2. There is a big split between helper functions that work on CreateProcess values (like readCreateProcess) and those that work on raw command/argument pairs (like readProcess). The

   situation has improved in recent releases, but in older process

   releases, the lack of CreateProcess variants of many

   functions made it very difficult to both modify the

   environment/working directory for a process and capture its output or error.

For (1), I've gone the route of smart constructors throughout the API. You cannot access the ProcessConfig data constructor, but instead must use proc, shell, or OverloadedStrings. Instead of

record accessors, there are setter and getter functions. And

instead of a hard-coded list of stream types via a set of data

constructors, you can create arbitrary StreamSpecs via the mkStreamSpec function. I hope this turns out to be an API that is resilient to breaking changes.

For (2), the solution is easy: all launch functions in typed-process work exclusively on ProcessConfig.

Problem solved. We now have a very clear breakdown in the API:

first you configure everything you want about your process, and

then you choose whichever launch function makes the most sense to

you.

Bonus: Race condition

There's a long standing race condition in process - which will hopefully be resolved soon -

that introduces a race condition on waiting for child processes. In

typed-process, we've avoided this entirely with a different

approach to child process exit codes. Namely: we fork a separate

thread to wait for the process and fill an STM TMVar,

which both ensures no race condition and makes it possible to

observe the process exiting from within an atomic block.

As a side benefit, this also avoids the possibility of

accidentally creating zombie processes by not getting the process's

exit code when it finishes. Similarly, by encouraging the bracket

pattern (via withProcess) when interacting with a

process, killing off child processes in the case of exceptions

happens far more reliably.

Limitations

For the most part, I have not run into significant limitations

with typed-process so far. The biggest annoyances I have with it

are those inherited from process, specifically that command line

arguments and environment variables are specified as

Strings, leading to some character encoding issues.

I'm certain there are limitations of typed-process versus

process. And for others, there may be a higher learning curve with

typed-process versus process. I haven't received enough feedback on

that yet to assess, however.

The other downside is dependencies, for those who worry about

such things. In addition to depending on process itself (and

therefore inheriting its dependencies), typed-process depends on

async, bytestring, conduit, conduit-extra, exceptions, stm, and

transformers. The conduit deps can easily be moved out, it's just

for providing a convenience function that could be provided

elsewhere. Regarding the others:

• transformers is only needed for MonadIO. Now that MonadIO has moved into base, I could make that dependency conditional.
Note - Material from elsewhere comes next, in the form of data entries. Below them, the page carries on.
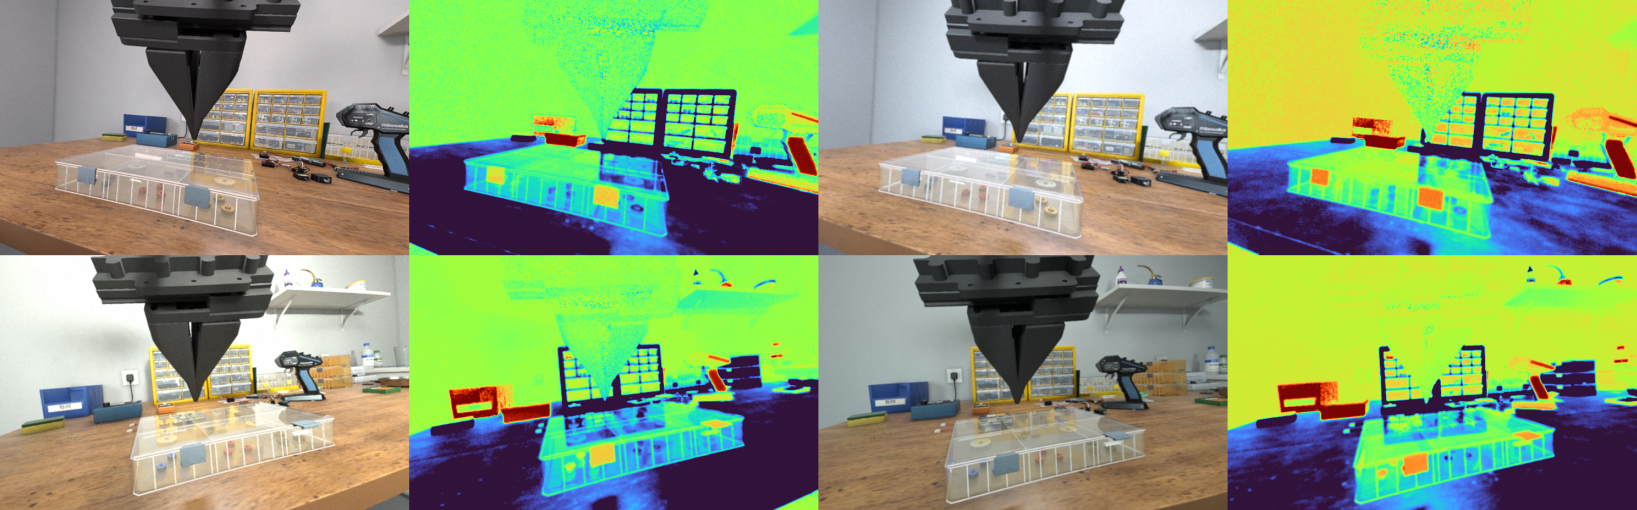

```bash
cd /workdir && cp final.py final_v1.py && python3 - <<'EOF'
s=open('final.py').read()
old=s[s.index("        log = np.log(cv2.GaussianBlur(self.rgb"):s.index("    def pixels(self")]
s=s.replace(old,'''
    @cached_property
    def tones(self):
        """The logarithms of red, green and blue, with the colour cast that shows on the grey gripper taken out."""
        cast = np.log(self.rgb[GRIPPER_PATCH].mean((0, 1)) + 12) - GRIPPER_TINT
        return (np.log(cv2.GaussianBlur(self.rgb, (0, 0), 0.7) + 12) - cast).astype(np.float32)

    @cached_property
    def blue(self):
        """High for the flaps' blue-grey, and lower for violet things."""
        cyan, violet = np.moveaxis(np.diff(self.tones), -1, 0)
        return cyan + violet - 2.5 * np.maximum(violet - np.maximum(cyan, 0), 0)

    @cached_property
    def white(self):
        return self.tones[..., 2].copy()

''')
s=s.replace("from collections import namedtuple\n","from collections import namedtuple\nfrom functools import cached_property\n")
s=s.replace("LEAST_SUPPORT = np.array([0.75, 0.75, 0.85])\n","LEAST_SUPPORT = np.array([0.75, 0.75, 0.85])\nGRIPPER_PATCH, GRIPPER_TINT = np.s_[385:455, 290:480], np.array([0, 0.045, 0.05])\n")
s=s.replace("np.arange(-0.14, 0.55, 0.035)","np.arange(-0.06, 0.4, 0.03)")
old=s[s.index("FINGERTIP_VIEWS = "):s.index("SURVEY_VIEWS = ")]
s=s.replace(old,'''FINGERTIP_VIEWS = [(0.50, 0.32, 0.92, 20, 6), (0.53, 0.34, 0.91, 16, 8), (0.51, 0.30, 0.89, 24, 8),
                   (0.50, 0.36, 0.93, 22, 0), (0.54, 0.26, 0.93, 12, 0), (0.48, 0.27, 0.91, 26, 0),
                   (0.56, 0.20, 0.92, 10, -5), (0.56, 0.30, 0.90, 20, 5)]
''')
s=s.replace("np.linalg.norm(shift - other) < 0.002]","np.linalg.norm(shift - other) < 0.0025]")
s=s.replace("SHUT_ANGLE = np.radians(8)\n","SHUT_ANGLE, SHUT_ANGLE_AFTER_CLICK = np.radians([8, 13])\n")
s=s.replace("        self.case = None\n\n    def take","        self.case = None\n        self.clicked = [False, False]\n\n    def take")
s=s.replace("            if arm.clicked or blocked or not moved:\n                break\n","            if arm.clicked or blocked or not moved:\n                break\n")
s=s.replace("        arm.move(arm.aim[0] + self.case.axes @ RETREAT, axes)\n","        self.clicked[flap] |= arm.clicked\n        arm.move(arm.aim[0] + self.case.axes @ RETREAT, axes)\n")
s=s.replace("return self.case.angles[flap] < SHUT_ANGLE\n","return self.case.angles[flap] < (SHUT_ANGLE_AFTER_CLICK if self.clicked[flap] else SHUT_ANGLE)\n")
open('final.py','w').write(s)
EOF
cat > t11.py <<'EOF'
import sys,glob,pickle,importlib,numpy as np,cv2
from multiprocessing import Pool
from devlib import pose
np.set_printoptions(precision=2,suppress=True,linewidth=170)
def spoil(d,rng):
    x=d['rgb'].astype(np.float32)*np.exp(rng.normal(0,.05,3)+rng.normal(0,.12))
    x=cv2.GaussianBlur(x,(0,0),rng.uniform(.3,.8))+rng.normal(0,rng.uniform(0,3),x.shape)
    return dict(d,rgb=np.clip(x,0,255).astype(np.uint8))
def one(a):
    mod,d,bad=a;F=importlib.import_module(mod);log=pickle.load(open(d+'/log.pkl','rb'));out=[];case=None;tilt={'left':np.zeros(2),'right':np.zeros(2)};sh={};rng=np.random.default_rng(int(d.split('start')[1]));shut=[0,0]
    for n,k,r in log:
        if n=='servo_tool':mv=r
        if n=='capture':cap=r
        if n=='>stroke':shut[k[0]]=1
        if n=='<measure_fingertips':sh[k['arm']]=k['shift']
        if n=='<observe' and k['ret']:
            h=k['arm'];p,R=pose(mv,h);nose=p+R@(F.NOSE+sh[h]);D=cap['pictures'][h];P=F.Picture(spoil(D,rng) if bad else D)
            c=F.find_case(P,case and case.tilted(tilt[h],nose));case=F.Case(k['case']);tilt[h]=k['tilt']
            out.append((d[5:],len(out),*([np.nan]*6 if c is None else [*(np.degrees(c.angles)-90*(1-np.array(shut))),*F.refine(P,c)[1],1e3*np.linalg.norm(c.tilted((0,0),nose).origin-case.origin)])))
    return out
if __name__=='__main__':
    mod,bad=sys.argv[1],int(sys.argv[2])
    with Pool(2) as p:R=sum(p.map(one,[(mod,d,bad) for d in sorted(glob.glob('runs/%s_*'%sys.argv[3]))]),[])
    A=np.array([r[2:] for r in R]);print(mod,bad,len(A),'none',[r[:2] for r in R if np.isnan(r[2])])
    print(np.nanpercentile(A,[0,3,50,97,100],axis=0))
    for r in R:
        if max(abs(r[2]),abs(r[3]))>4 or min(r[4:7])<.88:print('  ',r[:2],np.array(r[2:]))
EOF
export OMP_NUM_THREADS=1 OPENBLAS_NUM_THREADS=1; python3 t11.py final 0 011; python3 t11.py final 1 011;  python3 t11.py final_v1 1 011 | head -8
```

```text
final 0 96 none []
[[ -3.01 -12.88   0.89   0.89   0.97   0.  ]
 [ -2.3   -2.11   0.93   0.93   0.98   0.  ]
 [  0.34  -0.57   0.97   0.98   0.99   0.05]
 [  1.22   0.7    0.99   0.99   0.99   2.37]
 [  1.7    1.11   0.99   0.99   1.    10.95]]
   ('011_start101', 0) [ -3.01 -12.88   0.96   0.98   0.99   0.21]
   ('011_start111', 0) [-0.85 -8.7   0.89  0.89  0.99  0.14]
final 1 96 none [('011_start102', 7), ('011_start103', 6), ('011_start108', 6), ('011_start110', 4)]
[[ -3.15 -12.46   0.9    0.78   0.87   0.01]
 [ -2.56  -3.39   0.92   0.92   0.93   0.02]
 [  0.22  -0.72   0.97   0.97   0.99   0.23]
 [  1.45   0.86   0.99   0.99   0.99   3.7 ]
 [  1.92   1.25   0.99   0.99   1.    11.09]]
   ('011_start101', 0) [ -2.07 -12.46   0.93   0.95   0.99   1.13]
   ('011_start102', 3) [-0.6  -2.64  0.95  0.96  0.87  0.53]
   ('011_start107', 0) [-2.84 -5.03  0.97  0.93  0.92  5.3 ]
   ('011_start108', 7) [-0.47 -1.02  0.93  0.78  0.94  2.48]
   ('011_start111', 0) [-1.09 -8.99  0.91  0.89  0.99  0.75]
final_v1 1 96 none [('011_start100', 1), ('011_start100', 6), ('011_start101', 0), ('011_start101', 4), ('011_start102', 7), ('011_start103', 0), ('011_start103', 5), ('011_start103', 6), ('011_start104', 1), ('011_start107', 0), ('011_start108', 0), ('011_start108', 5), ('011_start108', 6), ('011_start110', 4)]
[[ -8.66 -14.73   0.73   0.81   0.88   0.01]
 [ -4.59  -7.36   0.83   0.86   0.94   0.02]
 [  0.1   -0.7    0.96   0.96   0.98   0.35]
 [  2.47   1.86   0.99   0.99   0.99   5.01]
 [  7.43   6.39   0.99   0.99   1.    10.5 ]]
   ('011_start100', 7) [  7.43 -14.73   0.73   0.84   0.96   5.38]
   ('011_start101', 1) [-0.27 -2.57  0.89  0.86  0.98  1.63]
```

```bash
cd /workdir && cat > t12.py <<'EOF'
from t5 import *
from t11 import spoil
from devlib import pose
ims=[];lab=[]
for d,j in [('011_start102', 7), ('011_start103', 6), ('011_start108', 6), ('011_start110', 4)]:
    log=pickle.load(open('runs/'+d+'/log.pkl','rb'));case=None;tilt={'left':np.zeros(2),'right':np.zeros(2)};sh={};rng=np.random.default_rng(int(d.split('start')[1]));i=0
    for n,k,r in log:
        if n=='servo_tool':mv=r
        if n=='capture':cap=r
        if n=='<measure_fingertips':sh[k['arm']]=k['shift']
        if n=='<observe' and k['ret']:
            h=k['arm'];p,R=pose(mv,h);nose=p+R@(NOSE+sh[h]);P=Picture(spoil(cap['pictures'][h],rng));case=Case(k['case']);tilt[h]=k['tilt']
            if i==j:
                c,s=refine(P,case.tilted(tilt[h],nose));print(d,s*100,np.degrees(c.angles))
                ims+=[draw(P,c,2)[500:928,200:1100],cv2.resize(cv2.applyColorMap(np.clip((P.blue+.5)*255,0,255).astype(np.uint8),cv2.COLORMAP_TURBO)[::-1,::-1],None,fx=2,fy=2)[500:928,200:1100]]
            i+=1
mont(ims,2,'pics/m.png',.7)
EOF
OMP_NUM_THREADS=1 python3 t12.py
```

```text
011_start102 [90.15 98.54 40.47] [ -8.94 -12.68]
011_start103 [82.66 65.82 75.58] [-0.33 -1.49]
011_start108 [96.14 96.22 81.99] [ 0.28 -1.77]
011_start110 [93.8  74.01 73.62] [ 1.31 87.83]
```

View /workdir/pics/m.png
• The exceptions dependency makes withProcess more general, and would be a shame to lose.

• Dropping async and stm could be done by inlining their code here, which would work, but is a bad idea IMO.

The only reason for considering these changes would be the next section...

What's next?

I'm left with the question of what to do with this package,

especially as more people ask questions that can be answered with

"just use typed-process."

• Do nothing. The package can live on Hackage/Stackage as-is, people who want to use it can use it, and that's it.

• Add a note to the package process mentioning it as a potential,

  alternative API. Even though I'm currently the process package

  maintainer, I feel it would be inappropriate for me to make such a

  decision myself.

• Even more radically: if there is strong support for this API,

  we could consider merging it back into the process package. I

  wouldn't be in favor of modifying the System.Process

  module (we should keep it as-is for backwards compatibility), but

  adding a new module with this API is certainly doable (sans the

  dependency issues mentioned aboved).

At the very least, this library has scratched a personal itch. If it helps others, that's a great perk :).